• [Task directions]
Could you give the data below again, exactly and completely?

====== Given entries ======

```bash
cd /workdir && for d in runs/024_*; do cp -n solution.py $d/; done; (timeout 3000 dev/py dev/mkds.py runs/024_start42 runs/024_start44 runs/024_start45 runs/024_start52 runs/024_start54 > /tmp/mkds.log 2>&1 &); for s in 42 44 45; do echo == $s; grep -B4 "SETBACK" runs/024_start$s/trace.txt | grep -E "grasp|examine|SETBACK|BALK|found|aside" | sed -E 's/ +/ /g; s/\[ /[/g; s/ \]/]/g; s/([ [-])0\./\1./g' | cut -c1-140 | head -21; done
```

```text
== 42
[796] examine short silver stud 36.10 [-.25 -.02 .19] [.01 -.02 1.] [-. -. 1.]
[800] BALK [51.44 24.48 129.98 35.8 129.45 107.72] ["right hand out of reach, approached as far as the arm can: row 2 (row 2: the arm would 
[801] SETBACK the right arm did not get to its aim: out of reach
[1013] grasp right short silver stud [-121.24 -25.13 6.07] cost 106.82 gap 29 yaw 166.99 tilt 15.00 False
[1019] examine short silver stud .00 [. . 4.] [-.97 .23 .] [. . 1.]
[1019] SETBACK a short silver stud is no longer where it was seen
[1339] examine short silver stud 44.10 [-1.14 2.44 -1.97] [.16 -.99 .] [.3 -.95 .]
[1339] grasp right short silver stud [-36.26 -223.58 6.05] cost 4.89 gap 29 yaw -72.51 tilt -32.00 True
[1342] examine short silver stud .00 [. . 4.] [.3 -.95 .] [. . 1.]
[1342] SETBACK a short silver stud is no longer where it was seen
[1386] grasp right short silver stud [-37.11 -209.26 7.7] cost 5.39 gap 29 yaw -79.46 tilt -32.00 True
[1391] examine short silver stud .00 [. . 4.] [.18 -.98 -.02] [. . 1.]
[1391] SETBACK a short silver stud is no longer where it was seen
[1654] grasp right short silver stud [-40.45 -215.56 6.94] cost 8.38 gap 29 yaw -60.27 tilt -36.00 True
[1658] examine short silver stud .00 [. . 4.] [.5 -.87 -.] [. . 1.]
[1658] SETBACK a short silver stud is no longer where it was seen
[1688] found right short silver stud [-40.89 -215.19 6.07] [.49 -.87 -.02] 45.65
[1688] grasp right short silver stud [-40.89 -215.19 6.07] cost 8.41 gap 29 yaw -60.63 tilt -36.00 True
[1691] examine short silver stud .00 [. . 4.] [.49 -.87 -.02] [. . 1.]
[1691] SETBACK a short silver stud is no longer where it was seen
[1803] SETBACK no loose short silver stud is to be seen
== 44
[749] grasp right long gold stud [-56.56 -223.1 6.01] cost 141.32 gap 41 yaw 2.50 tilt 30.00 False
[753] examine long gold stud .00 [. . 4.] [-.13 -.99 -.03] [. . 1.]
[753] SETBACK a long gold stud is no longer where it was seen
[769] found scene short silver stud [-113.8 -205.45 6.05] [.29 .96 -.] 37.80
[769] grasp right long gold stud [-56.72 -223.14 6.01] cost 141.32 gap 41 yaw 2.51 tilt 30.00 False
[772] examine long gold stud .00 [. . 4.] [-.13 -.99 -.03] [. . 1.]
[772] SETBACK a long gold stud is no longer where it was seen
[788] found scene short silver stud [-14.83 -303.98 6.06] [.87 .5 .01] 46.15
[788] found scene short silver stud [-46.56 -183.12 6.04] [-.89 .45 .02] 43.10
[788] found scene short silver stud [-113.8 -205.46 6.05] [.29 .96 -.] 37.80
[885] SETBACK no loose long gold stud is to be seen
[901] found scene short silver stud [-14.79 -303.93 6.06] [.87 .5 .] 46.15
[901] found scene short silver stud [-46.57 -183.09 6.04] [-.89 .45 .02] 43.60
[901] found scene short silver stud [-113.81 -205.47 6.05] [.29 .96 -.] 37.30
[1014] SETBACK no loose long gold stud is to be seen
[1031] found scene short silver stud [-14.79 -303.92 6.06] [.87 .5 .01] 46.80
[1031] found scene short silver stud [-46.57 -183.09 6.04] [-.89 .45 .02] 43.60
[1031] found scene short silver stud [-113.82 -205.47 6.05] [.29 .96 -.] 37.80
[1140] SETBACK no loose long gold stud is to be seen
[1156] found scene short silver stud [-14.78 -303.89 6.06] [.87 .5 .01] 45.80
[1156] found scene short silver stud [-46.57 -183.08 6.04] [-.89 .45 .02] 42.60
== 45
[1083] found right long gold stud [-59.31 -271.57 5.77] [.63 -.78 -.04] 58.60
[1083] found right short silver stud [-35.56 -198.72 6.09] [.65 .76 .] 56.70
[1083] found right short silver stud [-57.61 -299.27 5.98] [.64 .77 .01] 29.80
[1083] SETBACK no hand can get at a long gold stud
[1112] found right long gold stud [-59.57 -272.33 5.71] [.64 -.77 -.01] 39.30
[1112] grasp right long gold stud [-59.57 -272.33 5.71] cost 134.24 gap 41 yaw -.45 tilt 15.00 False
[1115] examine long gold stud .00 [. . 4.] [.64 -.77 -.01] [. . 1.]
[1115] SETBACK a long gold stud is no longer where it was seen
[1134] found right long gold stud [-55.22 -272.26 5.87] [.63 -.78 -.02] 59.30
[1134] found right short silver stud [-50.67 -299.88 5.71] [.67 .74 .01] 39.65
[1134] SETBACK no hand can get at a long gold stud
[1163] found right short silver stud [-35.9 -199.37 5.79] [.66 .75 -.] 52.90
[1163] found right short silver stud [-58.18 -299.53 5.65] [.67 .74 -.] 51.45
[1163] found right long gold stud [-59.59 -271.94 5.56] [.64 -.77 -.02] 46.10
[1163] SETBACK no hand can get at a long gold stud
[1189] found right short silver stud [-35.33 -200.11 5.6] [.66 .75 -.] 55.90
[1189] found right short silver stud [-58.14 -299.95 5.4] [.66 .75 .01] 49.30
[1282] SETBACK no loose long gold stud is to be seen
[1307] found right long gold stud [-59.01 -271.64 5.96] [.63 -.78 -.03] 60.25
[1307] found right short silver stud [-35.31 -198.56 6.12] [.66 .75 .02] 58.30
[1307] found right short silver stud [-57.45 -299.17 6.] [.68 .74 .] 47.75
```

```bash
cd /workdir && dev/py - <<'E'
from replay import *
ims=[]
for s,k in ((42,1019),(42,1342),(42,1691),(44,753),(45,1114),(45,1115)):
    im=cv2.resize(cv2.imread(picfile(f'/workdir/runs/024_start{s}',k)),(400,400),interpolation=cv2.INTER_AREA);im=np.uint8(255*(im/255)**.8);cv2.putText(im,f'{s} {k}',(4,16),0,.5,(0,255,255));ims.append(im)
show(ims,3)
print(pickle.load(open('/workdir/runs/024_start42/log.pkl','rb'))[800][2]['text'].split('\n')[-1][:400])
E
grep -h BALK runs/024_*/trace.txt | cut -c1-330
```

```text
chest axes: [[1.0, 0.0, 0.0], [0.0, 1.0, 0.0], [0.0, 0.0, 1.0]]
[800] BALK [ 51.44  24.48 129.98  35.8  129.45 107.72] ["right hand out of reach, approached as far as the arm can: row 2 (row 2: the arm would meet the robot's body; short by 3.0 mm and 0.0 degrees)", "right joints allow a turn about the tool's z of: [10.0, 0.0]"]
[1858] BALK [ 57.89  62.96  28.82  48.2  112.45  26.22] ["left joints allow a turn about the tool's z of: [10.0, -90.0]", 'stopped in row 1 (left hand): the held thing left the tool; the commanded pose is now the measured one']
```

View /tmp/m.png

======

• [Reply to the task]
```bash
cd /workdir && for d in runs/024_*; do cp -n solution.py $d/; done; (timeout 3000 dev/py dev/mkds.py runs/024_start42 runs/024_start44 runs/024_start45 runs/024_start52 runs/024_start54 > /tmp/mkds.log 2>&1 &); for s in 42 44 45; do echo == $s; grep -B4 "SETBACK" runs/024_start$s/trace.txt | grep -E "grasp|examine|SETBACK|BALK|found|aside" | sed -E 's/ +/ /g; s/\[ /[/g; s/ \]/]/g; s/([ [-])0\./\1./g' | cut -c1-140 | head -21; done
```

```text
== 42
[796] examine short silver stud 36.10 [-.25 -.02 .19] [.01 -.02 1.] [-. -. 1.]
[800] BALK [51.44 24.48 129.98 35.8 129.45 107.72] ["right hand out of reach, approached as far as the arm can: row 2 (row 2: the arm would 
[801] SETBACK the right arm did not get to its aim: out of reach
[1013] grasp right short silver stud [-121.24 -25.13 6.07] cost 106.82 gap 29 yaw 166.99 tilt 15.00 False
[1019] examine short silver stud .00 [. . 4.] [-.97 .23 .] [. . 1.]
[1019] SETBACK a short silver stud is no longer where it was seen
[1339] examine short silver stud 44.10 [-1.14 2.44 -1.97] [.16 -.99 .] [.3 -.95 .]
[1339] grasp right short silver stud [-36.26 -223.58 6.05] cost 4.89 gap 29 yaw -72.51 tilt -32.00 True
[1342] examine short silver stud .00 [. . 4.] [.3 -.95 .] [. . 1.]
[1342] SETBACK a short silver stud is no longer where it was seen
[1386] grasp right short silver stud [-37.11 -209.26 7.7] cost 5.39 gap 29 yaw -79.46 tilt -32.00 True
[1391] examine short silver stud .00 [. . 4.] [.18 -.98 -.02] [. . 1.]
[1391] SETBACK a short silver stud is no longer where it was seen
[1654] grasp right short silver stud [-40.45 -215.56 6.94] cost 8.38 gap 29 yaw -60.27 tilt -36.00 True
[1658] examine short silver stud .00 [. . 4.] [.5 -.87 -.] [. . 1.]
[1658] SETBACK a short silver stud is no longer where it was seen
[1688] found right short silver stud [-40.89 -215.19 6.07] [.49 -.87 -.02] 45.65
[1688] grasp right short silver stud [-40.89 -215.19 6.07] cost 8.41 gap 29 yaw -60.63 tilt -36.00 True
[1691] examine short silver stud .00 [. . 4.] [.49 -.87 -.02] [. . 1.]
[1691] SETBACK a short silver stud is no longer where it was seen
[1803] SETBACK no loose short silver stud is to be seen
== 44
[749] grasp right long gold stud [-56.56 -223.1 6.01] cost 141.32 gap 41 yaw 2.50 tilt 30.00 False
[753] examine long gold stud .00 [. . 4.] [-.13 -.99 -.03] [. . 1.]
[753] SETBACK a long gold stud is no longer where it was seen
[769] found scene short silver stud [-113.8 -205.45 6.05] [.29 .96 -.] 37.80
[769] grasp right long gold stud [-56.72 -223.14 6.01] cost 141.32 gap 41 yaw 2.51 tilt 30.00 False
[772] examine long gold stud .00 [. . 4.] [-.13 -.99 -.03] [. . 1.]
[772] SETBACK a long gold stud is no longer where it was seen
[788] found scene short silver stud [-14.83 -303.98 6.06] [.87 .5 .01] 46.15
[788] found scene short silver stud [-46.56 -183.12 6.04] [-.89 .45 .02] 43.10
[788] found scene short silver stud [-113.8 -205.46 6.05] [.29 .96 -.] 37.80
[885] SETBACK no loose long gold stud is to be seen
[901] found scene short silver stud [-14.79 -303.93 6.06] [.87 .5 .] 46.15
[901] found scene short silver stud [-46.57 -183.09 6.04] [-.89 .45 .02] 43.60
[901] found scene short silver stud [-113.81 -205.47 6.05] [.29 .96 -.] 37.30
[1014] SETBACK no loose long gold stud is to be seen
[1031] found scene short silver stud [-14.79 -303.92 6.06] [.87 .5 .01] 46.80
[1031] found scene short silver stud [-46.57 -183.09 6.04] [-.89 .45 .02] 43.60
[1031] found scene short silver stud [-113.82 -205.47 6.05] [.29 .96 -.] 37.80
[1140] SETBACK no loose long gold stud is to be seen
[1156] found scene short silver stud [-14.78 -303.89 6.06] [.87 .5 .01] 45.80
[1156] found scene short silver stud [-46.57 -183.08 6.04] [-.89 .45 .02] 42.60
== 45
[1083] found right long gold stud [-59.31 -271.57 5.77] [.63 -.78 -.04] 58.60
[1083] found right short silver stud [-35.56 -198.72 6.09] [.65 .76 .] 56.70
[1083] found right short silver stud [-57.61 -299.27 5.98] [.64 .77 .01] 29.80
[1083] SETBACK no hand can get at a long gold stud
[1112] found right long gold stud [-59.57 -272.33 5.71] [.64 -.77 -.01] 39.30
[1112] grasp right long gold stud [-59.57 -272.33 5.71] cost 134.24 gap 41 yaw -.45 tilt 15.00 False
[1115] examine long gold stud .00 [. . 4.] [.64 -.77 -.01] [. . 1.]
[1115] SETBACK a long gold stud is no longer where it was seen
[1134] found right long gold stud [-55.22 -272.26 5.87] [.63 -.78 -.02] 59.30
[1134] found right short silver stud [-50.67 -299.88 5.71] [.67 .74 .01] 39.65
[1134] SETBACK no hand can get at a long gold stud
[1163] found right short silver stud [-35.9 -199.37 5.79] [.66 .75 -.] 52.90
[1163] found right short silver stud [-58.18 -299.53 5.65] [.67 .74 -.] 51.45
[1163] found right long gold stud [-59.59 -271.94 5.56] [.64 -.77 -.02] 46.10
[1163] SETBACK no hand can get at a long gold stud
[1189] found right short silver stud [-35.33 -200.11 5.6] [.66 .75 -.] 55.90
[1189] found right short silver stud [-58.14 -299.95 5.4] [.66 .75 .01] 49.30
[1282] SETBACK no loose long gold stud is to be seen
[1307] found right long gold stud [-59.01 -271.64 5.96] [.63 -.78 -.03] 60.25
[1307] found right short silver stud [-35.31 -198.56 6.12] [.66 .75 .02] 58.30
[1307] found right short silver stud [-57.45 -299.17 6.] [.68 .74 .] 47.75
```

```bash
cd /workdir && dev/py - <<'E'
from replay import *
ims=[]
for s,k in ((42,1019),(42,1342),(42,1691),(44,753),(45,1114),(45,1115)):
    im=cv2.resize(cv2.imread(picfile(f'/workdir/runs/024_start{s}',k)),(400,400),interpolation=cv2.INTER_AREA);im=np.uint8(255*(im/255)**.8);cv2.putText(im,f'{s} {k}',(4,16),0,.5,(0,255,255));ims.append(im)
show(ims,3)
print(pickle.load(open('/workdir/runs/024_start42/log.pkl','rb'))[800][2]['text'].split('\n')[-1][:400])
E
grep -h BALK runs/024_*/trace.txt | cut -c1-330
```

```text
chest axes: [[1.0, 0.0, 0.0], [0.0, 1.0, 0.0], [0.0, 0.0, 1.0]]
[800] BALK [ 51.44  24.48 129.98  35.8  129.45 107.72] ["right hand out of reach, approached as far as the arm can: row 2 (row 2: the arm would meet the robot's body; short by 3.0 mm and 0.0 degrees)", "right joints allow a turn about the tool's z of: [10.0, 0.0]"]
[1858] BALK [ 57.89  62.96  28.82  48.2  112.45  26.22] ["left joints allow a turn about the tool's z of: [10.0, -90.0]", 'stopped in row 1 (left hand): the held thing left the tool; the commanded pose is now the measured one']
```

View /tmp/m.png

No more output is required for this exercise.